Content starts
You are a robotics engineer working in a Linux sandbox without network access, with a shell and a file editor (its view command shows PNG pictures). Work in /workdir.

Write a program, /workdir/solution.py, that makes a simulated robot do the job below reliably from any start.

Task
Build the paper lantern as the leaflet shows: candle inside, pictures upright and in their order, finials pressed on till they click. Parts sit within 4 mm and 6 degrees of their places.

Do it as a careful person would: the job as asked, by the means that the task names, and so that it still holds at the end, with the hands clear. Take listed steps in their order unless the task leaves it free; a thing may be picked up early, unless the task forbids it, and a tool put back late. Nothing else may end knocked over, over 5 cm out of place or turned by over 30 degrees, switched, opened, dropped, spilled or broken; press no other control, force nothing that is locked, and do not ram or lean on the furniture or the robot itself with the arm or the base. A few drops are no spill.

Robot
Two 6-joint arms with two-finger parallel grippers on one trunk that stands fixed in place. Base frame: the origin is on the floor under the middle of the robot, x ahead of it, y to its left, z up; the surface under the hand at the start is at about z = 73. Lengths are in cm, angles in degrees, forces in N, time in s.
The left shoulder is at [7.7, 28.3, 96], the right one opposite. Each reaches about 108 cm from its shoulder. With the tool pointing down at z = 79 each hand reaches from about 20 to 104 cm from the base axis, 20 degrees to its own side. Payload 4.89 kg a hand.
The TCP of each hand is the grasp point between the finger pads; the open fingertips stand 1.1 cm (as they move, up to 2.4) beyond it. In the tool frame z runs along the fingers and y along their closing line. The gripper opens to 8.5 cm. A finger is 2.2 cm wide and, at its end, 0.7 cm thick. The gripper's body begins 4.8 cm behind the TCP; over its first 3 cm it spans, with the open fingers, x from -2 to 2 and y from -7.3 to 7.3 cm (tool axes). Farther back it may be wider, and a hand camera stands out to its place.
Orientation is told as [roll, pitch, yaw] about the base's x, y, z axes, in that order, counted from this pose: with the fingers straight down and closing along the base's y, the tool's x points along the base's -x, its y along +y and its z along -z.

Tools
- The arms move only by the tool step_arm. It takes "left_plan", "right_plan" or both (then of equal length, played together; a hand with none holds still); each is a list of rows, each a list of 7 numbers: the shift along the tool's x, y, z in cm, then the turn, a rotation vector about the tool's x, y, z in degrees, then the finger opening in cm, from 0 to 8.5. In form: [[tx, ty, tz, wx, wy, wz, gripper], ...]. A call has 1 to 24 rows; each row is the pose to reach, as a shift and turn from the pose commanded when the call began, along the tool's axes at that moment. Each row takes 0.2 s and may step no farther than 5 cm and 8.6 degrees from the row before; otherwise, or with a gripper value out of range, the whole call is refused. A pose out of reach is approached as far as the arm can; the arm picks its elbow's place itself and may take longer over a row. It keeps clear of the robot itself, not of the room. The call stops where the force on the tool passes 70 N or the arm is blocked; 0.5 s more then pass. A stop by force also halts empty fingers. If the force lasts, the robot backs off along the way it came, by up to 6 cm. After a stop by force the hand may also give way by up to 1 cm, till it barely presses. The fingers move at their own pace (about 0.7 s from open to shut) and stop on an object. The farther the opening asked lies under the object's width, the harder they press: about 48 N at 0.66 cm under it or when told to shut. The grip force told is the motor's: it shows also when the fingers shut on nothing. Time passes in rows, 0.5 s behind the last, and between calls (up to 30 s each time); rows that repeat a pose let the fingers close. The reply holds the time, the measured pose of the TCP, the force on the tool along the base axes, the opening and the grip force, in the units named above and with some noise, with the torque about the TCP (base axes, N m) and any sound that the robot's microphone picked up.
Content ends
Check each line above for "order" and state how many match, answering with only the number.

3